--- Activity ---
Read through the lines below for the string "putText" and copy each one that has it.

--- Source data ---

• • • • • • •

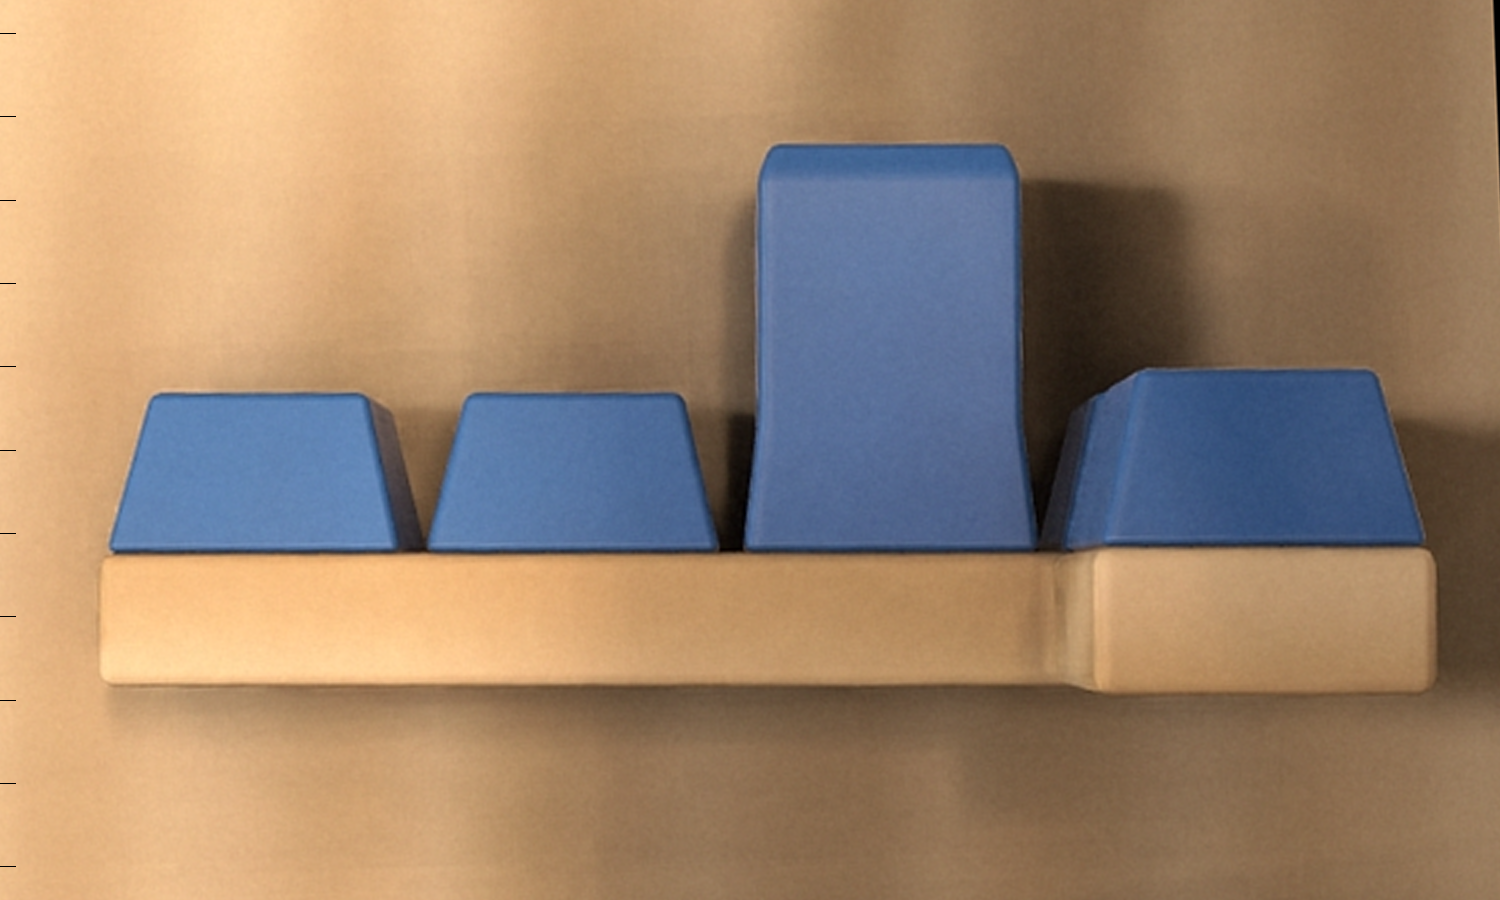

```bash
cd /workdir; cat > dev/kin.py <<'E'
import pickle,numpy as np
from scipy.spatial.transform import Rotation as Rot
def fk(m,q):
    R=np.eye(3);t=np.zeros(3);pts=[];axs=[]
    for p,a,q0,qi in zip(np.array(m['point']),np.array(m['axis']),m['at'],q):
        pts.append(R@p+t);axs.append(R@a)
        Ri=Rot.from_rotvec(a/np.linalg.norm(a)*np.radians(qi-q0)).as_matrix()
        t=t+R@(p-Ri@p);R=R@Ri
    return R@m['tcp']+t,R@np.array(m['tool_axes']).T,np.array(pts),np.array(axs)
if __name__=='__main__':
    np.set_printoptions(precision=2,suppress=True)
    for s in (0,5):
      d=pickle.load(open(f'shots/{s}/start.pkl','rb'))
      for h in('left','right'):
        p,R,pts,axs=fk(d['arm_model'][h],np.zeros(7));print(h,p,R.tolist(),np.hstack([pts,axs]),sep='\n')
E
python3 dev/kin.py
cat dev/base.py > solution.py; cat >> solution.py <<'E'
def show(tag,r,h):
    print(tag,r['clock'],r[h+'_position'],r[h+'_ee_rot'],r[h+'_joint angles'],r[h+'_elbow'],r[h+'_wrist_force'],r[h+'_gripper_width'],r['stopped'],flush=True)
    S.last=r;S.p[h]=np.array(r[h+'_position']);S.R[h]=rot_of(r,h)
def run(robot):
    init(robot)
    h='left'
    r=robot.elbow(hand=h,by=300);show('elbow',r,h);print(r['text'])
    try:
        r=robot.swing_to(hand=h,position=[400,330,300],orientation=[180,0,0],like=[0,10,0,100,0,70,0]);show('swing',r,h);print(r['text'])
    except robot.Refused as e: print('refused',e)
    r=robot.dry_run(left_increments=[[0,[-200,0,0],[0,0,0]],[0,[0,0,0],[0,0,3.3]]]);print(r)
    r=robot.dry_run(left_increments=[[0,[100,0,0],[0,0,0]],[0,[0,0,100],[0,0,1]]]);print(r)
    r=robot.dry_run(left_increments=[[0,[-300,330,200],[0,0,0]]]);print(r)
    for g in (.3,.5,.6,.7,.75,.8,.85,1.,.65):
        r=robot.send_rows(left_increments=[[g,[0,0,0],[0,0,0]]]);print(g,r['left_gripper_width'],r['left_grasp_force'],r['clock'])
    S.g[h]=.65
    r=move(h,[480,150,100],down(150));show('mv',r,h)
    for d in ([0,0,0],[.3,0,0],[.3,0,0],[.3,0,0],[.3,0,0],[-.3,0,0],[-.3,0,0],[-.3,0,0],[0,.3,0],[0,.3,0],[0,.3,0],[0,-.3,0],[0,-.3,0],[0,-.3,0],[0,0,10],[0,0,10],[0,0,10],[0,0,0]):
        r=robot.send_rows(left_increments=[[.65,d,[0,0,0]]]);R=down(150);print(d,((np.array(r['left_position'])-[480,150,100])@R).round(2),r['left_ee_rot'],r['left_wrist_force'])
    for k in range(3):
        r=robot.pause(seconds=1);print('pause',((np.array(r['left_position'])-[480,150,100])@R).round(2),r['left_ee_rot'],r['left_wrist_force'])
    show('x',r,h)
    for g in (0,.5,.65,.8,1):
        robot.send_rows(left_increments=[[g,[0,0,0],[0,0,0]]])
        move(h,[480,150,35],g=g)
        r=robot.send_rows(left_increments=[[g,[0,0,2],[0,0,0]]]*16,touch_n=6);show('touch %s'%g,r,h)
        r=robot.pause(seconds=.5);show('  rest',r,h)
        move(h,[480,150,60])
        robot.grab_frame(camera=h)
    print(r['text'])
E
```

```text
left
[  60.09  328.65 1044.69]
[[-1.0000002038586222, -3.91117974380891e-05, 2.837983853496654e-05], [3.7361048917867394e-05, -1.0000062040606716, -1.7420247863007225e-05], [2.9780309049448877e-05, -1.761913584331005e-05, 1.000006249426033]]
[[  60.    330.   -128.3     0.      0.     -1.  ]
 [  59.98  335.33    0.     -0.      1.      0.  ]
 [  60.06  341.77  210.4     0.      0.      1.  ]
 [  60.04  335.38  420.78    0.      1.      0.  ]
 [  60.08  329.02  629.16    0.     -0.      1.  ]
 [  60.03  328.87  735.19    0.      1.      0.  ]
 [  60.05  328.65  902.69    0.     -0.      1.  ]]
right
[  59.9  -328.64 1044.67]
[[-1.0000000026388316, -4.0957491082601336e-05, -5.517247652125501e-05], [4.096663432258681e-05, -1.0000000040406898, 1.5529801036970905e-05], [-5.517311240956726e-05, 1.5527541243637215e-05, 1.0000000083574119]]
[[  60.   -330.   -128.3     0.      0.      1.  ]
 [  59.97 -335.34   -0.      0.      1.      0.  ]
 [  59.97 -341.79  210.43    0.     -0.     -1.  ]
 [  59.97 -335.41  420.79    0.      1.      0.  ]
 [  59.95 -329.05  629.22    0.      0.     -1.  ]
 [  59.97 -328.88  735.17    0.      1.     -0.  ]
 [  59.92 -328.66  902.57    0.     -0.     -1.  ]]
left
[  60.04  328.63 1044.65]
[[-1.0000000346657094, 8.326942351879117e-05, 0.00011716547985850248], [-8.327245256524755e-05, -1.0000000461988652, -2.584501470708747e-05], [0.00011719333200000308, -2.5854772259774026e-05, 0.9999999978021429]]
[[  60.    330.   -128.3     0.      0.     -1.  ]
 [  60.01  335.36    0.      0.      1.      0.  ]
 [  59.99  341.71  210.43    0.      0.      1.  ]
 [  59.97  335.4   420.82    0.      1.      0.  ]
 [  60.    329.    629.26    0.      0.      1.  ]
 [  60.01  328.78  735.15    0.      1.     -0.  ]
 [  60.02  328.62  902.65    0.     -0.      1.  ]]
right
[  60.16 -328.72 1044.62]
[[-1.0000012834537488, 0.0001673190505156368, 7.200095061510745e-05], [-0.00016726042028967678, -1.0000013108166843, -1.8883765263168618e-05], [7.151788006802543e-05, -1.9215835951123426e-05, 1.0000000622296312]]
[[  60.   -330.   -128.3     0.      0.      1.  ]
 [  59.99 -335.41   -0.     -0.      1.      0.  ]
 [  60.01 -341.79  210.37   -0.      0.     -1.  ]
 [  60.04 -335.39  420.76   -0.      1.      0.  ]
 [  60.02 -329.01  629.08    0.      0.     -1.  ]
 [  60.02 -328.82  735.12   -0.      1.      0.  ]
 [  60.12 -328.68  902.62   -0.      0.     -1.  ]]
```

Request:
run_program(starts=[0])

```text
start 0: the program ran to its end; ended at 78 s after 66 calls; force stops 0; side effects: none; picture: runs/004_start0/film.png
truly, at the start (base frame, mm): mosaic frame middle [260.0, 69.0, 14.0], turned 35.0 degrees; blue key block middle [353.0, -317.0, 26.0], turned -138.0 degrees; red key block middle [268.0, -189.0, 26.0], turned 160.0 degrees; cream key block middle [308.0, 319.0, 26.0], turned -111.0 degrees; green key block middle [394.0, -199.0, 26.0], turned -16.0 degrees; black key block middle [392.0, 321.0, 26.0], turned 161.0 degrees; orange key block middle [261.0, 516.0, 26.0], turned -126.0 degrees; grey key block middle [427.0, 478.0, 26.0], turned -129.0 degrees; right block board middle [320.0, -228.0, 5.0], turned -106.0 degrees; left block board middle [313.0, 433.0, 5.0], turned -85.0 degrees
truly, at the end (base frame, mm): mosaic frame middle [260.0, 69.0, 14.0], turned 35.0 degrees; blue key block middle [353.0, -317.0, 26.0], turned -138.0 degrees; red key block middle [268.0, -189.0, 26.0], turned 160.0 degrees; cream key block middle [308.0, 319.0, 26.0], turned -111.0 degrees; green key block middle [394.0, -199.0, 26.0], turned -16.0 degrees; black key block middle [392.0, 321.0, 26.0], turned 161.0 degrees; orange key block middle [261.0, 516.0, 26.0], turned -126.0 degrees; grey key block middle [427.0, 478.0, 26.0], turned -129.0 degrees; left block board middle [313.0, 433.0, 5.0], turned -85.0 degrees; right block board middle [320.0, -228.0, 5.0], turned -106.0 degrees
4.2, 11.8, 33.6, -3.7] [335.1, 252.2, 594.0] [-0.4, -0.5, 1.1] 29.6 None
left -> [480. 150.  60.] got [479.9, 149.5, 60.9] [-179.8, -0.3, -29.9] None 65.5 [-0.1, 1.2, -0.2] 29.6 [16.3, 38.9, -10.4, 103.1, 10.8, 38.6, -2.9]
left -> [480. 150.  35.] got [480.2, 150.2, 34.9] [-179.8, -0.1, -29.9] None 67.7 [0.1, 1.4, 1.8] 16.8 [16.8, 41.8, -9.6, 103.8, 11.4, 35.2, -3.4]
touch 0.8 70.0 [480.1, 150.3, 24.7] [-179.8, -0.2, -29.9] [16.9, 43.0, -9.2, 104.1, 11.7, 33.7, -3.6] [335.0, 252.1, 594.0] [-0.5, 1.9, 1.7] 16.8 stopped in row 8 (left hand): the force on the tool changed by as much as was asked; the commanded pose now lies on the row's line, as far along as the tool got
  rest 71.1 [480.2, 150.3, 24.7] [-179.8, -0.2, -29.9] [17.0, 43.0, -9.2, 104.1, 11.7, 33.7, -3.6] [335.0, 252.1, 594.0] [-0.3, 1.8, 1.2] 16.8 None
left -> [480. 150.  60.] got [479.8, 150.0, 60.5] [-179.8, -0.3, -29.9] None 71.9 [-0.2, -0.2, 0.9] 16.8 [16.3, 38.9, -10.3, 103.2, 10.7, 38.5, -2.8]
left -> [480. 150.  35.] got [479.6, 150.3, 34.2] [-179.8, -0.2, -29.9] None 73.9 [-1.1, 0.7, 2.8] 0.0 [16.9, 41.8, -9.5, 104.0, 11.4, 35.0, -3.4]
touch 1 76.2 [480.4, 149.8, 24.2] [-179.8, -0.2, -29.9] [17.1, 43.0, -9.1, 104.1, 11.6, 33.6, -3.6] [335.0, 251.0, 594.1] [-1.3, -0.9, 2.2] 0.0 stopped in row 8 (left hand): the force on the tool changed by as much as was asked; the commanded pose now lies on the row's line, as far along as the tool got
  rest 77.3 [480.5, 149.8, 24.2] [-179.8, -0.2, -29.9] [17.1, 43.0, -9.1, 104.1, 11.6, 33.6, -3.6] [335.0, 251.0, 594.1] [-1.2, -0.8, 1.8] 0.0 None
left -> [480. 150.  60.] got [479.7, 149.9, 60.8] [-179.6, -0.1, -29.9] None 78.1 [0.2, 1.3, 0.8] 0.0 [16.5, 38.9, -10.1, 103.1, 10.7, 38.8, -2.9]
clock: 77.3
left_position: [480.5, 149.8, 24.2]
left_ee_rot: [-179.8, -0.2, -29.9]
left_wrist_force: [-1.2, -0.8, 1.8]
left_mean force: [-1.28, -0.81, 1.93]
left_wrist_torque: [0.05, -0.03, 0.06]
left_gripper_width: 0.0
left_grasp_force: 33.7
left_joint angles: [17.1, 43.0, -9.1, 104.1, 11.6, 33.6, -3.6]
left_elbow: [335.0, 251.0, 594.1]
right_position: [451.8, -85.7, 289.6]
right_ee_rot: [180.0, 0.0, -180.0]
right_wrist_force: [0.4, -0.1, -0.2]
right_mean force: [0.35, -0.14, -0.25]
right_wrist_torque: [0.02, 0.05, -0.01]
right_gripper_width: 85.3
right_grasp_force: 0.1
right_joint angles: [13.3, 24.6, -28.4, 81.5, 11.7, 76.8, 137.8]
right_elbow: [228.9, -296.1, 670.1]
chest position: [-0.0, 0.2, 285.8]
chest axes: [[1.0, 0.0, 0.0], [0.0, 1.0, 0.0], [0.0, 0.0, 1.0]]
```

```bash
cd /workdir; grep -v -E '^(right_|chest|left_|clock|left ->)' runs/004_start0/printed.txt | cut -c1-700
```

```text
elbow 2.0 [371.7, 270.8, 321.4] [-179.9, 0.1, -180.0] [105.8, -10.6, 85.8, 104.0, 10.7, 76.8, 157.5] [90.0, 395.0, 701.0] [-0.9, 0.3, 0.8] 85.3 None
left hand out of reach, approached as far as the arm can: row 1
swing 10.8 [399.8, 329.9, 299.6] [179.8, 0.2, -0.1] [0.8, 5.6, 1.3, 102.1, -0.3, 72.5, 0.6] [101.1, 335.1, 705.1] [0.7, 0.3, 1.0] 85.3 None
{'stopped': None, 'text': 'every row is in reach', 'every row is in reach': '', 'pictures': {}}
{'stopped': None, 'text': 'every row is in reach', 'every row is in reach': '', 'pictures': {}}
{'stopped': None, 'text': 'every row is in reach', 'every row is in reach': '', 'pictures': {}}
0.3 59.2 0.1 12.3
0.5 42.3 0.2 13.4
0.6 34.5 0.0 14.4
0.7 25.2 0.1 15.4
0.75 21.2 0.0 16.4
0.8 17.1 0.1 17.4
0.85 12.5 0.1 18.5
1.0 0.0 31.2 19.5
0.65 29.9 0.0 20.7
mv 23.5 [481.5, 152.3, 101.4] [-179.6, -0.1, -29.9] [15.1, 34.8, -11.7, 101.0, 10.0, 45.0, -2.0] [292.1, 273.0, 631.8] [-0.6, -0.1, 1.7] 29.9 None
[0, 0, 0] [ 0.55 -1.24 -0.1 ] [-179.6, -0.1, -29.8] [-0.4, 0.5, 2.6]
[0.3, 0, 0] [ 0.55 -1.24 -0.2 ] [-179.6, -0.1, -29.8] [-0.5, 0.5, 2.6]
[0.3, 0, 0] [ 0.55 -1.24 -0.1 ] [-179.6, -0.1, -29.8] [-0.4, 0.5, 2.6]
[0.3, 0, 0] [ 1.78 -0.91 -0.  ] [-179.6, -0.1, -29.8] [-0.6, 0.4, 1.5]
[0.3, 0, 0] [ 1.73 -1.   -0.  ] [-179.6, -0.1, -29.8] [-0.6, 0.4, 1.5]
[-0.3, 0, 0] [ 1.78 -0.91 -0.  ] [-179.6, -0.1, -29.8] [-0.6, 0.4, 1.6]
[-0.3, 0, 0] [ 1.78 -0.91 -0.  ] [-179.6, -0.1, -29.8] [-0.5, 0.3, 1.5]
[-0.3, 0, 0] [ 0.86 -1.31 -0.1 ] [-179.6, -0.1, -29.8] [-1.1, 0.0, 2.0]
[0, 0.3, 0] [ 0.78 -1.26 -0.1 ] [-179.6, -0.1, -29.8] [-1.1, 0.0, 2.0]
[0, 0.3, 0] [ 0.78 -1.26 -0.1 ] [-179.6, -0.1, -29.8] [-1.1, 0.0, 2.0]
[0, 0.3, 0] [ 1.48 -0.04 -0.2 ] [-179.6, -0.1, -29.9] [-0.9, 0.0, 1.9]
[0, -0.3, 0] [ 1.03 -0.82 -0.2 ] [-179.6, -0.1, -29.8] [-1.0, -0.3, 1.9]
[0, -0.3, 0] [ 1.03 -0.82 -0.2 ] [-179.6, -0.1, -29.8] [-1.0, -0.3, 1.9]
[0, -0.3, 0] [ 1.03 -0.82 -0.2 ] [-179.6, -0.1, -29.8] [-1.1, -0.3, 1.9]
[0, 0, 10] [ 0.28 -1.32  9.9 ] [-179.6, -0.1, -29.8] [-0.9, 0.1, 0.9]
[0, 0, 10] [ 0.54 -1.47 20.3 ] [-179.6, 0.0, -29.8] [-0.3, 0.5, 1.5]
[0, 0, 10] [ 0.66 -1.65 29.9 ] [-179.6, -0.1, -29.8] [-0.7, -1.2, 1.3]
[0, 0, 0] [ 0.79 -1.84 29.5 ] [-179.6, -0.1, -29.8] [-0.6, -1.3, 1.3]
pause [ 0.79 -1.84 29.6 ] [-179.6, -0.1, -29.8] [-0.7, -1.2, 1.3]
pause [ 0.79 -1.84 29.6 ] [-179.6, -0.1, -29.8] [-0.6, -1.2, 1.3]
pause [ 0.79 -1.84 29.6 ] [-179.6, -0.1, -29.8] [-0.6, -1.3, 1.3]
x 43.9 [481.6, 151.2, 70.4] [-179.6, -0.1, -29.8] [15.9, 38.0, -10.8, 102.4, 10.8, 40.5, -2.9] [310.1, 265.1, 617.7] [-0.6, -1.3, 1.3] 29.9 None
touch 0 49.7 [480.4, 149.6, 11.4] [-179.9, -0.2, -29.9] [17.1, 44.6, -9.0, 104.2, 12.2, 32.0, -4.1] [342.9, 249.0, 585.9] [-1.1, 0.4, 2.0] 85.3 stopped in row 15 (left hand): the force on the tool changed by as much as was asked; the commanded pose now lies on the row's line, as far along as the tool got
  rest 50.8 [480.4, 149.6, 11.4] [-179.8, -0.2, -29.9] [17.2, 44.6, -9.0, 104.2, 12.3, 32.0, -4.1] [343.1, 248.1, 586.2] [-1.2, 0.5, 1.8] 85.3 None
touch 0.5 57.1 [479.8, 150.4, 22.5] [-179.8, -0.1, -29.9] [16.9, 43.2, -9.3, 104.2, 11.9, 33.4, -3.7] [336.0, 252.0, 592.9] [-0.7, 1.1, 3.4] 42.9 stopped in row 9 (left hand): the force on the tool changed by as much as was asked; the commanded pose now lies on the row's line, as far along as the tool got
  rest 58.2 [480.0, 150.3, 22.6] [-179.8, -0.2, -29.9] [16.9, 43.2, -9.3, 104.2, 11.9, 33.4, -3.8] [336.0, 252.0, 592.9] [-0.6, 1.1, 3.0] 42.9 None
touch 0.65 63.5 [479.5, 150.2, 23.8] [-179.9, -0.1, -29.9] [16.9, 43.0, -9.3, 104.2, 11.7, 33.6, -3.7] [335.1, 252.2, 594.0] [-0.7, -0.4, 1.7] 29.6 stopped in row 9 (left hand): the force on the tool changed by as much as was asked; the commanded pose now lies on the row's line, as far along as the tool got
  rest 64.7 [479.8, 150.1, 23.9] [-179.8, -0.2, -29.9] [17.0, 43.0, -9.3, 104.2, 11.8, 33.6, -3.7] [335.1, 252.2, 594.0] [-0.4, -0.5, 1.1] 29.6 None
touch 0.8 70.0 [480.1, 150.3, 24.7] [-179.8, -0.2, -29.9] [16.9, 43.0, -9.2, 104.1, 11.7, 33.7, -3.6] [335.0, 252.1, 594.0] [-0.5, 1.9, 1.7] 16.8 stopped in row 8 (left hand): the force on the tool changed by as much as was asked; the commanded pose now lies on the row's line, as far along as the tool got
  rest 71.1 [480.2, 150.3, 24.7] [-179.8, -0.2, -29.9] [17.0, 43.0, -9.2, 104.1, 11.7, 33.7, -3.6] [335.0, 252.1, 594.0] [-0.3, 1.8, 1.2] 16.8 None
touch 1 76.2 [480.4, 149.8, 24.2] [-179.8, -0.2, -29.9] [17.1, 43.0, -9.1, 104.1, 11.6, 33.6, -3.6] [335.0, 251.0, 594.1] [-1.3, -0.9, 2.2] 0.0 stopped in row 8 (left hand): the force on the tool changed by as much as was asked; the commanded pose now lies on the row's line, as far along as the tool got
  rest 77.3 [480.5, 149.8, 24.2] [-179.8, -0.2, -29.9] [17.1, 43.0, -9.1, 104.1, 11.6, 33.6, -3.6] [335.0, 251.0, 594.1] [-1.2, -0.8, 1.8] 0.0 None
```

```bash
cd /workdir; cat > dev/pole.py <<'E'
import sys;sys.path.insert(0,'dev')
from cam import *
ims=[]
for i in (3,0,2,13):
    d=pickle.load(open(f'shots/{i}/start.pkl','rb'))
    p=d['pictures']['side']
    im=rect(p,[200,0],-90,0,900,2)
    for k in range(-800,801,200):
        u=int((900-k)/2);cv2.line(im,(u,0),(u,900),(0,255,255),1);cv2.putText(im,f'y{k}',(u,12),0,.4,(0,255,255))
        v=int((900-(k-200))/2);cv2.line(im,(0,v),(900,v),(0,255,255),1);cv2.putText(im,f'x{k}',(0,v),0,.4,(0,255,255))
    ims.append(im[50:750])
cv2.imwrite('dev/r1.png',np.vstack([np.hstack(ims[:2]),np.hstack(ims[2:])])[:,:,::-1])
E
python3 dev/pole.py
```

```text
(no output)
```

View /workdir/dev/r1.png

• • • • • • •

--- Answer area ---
        u=int((900-k)/2);cv2.line(im,(u,0),(u,900),(0,255,255),1);cv2.putText(im,f'y{k}',(u,12),0,.4,(0,255,255))
        v=int((900-(k-200))/2);cv2.line(im,(0,v),(900,v),(0,255,255),1);cv2.putText(im,f'x{k}',(0,v),0,.4,(0,255,255))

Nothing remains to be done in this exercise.